I'd prefer to make the decisions about my own healthcare myself. If that means I can't get as much cool stuff at Walmart as someone who decides to get no health insurance, oh well.

Then why wouldn't you want a system like the UK?
 
Just checking, have you watched Sicko previously, or is this your first viewing?

Rolfe.

well, tbh it is my first, but i watched Bowling for Columbine, which was quite innacurate in its presentation, so you can understand why i wouldnt like sicko.

I am updating it as i go along.
 
Really. That's what you think this is about. People buying lots of toys instead of health care.

A good portion of the population in any event.

There's a certain segment of US citizens that don't have access to healthcare at all and can't afford it and that needs to change. This is about 16 million people. The government can literally go out and buy health insurance for these people for about 80 billion a year (I assumed a health insurance plan costing 5000 a year, more than what mine costs).

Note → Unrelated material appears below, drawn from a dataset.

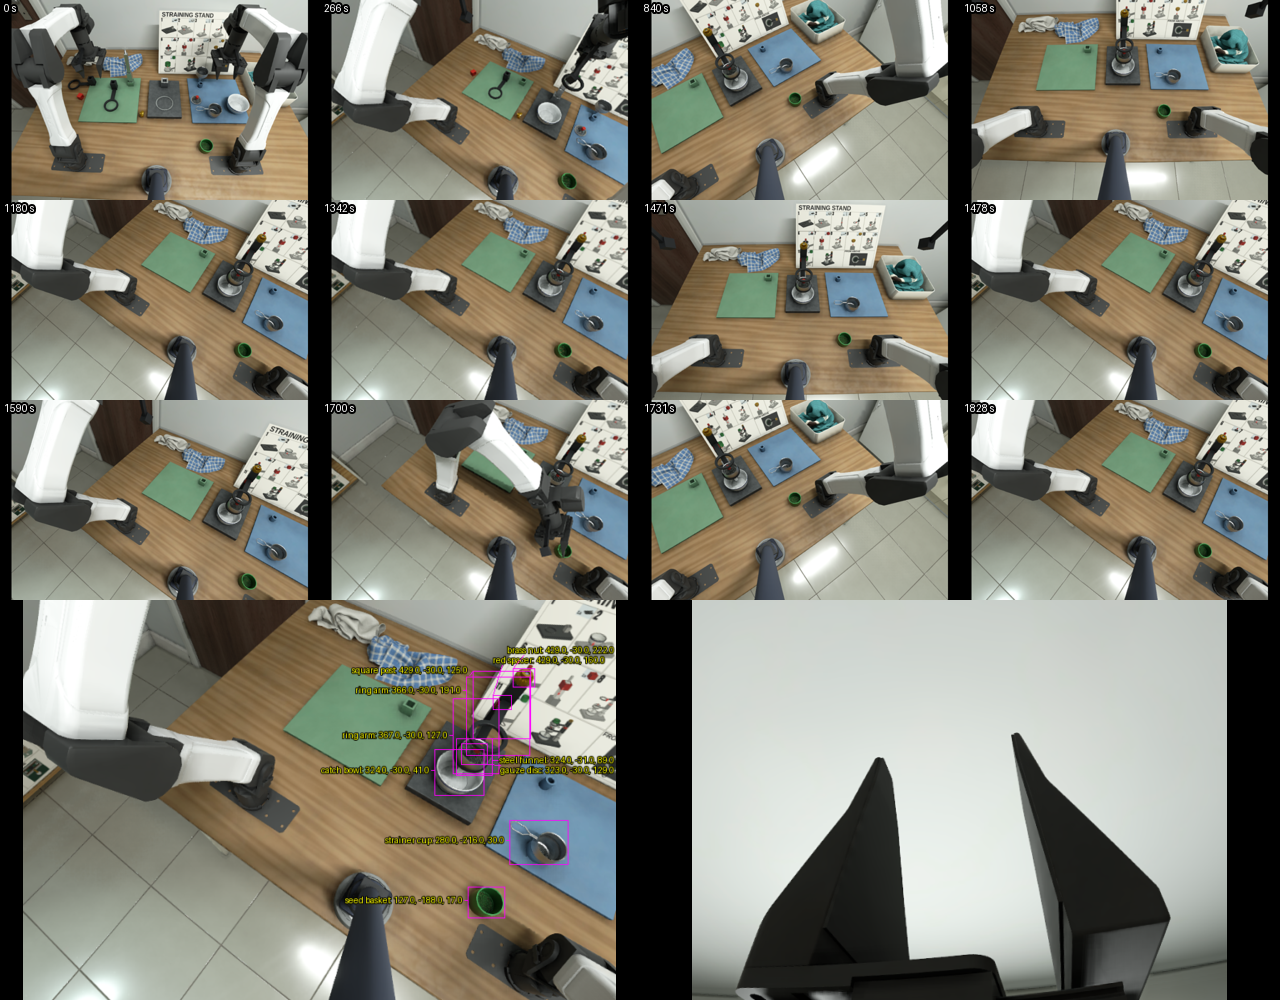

Come up with a financial means to motivate these folks to find their own health insurance plan and I would be all for it.

To use Walmart again, they REALLY need to start providing their employees (yes all of them) insurance. All employers needs to at least give the their employees the option of healthcare. Sure, this will raise the price of goods, but it also keeps the government out of my damned healthcare (and also raising the price of goods).

But in any event, I just want the government to stop trying to fix a system that isn't broken. 88% of people are happy with their current healthcare. I'm happy with my healthcare, don't screw with it just because 12% of the population is unhappy with theirs.
 
you know what. At the moment, i am watching Sicko. I will tell you what i think.
The ~50 million uninsured number does not specify Citizens, residents or illegal immigrants. Just Americans. Illegal immigrants do not check themselves in lest they are reported.

Donna and Larry 4:00-5:00. The Health insurance takes into account risk. Was it family insurance or individual insurance? i am assuming the latter, because it is mentioned Larry had three heart attacks. Health insurance (presumably) works like car insurance. Your Premiums go up every time you use it, am i correct?

Crying children at 7:00. Appeal to emotion fallacy.

Yes, I appreciate that you don't agree with Moore's work, but do you have any facts, evidence, citeable and reliable links to back up your position? Can you flesh out the fairly clear questions I just put to you regarding the points which you raised?